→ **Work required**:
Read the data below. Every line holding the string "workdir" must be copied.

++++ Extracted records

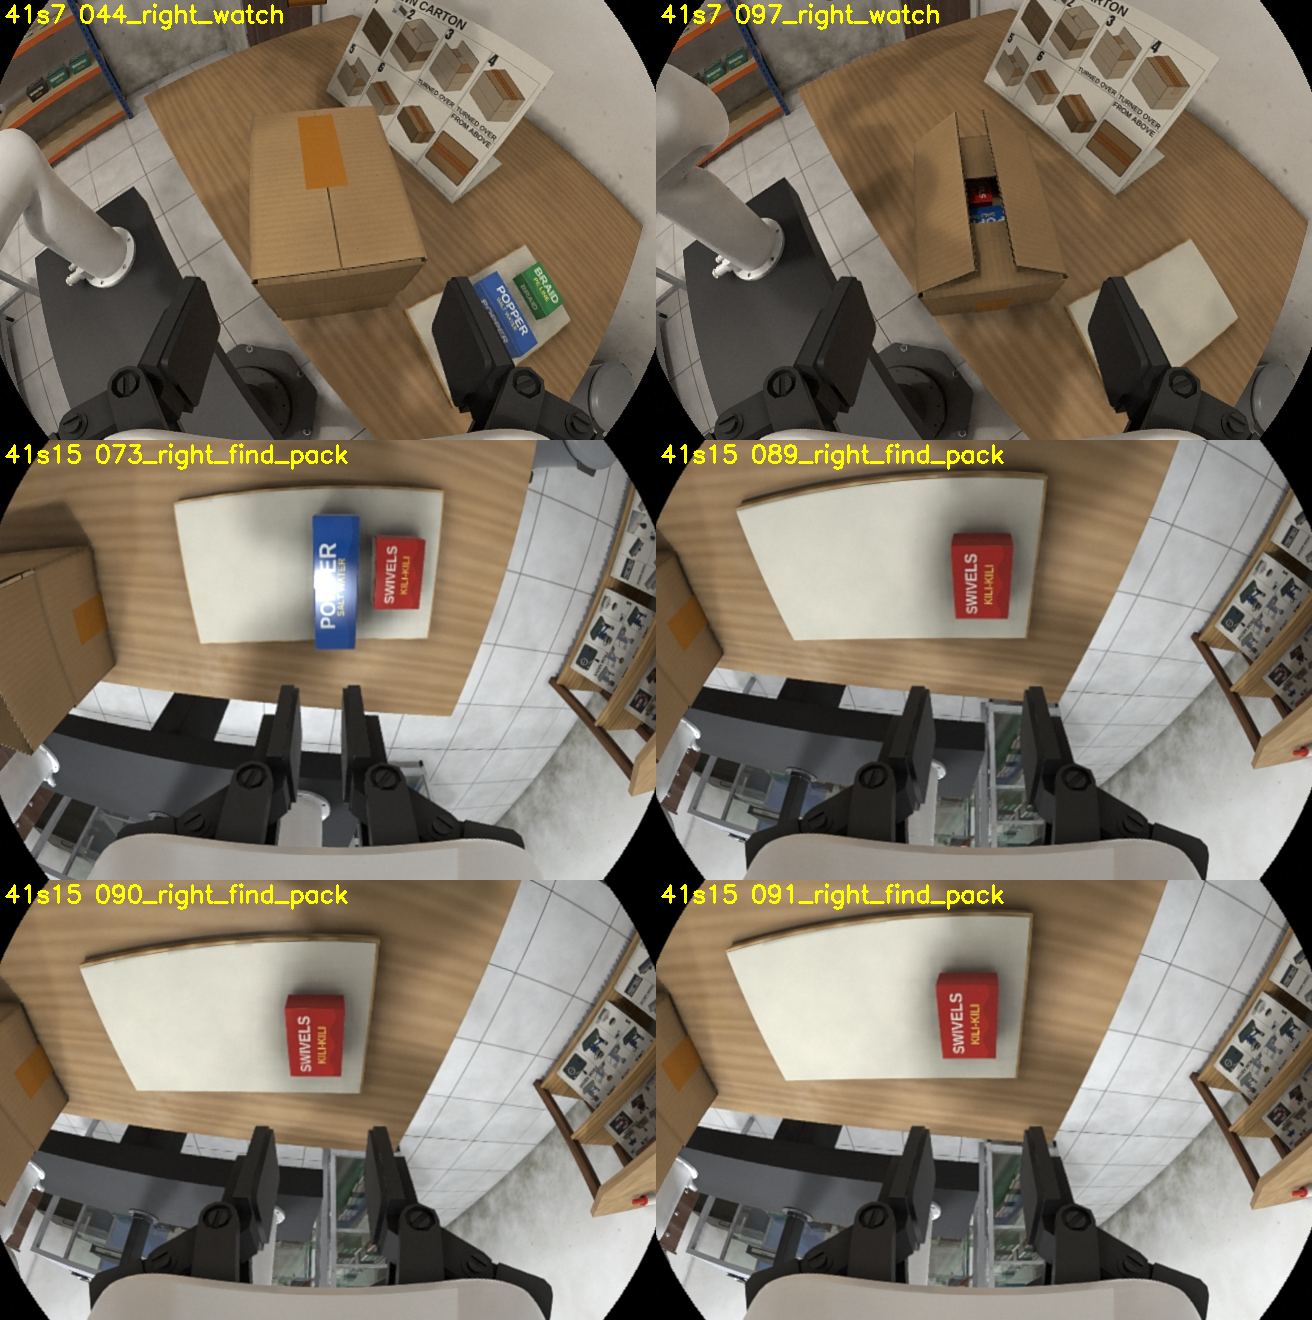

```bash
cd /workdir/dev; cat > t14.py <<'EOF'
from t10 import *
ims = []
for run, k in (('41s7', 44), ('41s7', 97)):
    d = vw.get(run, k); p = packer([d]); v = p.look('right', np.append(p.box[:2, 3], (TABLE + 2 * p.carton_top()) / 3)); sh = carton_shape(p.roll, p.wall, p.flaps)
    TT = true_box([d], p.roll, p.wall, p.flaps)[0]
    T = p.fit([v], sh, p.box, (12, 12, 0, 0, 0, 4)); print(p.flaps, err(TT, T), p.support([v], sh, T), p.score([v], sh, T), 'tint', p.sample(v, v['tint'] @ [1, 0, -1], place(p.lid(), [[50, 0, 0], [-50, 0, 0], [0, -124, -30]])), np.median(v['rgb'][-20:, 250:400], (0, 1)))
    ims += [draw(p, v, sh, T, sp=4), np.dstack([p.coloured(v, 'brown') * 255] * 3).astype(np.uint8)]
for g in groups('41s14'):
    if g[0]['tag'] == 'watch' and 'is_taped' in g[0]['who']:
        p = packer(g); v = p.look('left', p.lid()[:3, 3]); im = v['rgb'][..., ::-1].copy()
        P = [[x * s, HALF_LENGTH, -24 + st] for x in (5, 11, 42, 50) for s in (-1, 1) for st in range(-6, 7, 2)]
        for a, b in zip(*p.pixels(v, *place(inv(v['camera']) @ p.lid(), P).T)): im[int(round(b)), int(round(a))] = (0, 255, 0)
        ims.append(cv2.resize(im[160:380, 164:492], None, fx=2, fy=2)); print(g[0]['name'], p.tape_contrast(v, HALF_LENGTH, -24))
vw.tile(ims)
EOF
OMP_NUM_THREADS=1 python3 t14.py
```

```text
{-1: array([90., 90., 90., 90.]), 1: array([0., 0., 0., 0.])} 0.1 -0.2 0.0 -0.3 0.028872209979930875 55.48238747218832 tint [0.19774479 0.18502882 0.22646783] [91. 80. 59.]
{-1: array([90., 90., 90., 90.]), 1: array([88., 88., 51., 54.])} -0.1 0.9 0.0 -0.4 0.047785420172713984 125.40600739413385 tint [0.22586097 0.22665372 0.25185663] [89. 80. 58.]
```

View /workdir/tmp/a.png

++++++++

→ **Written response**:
cd /workdir/dev; cat > t14.py <<'EOF'
View /workdir/tmp/a.png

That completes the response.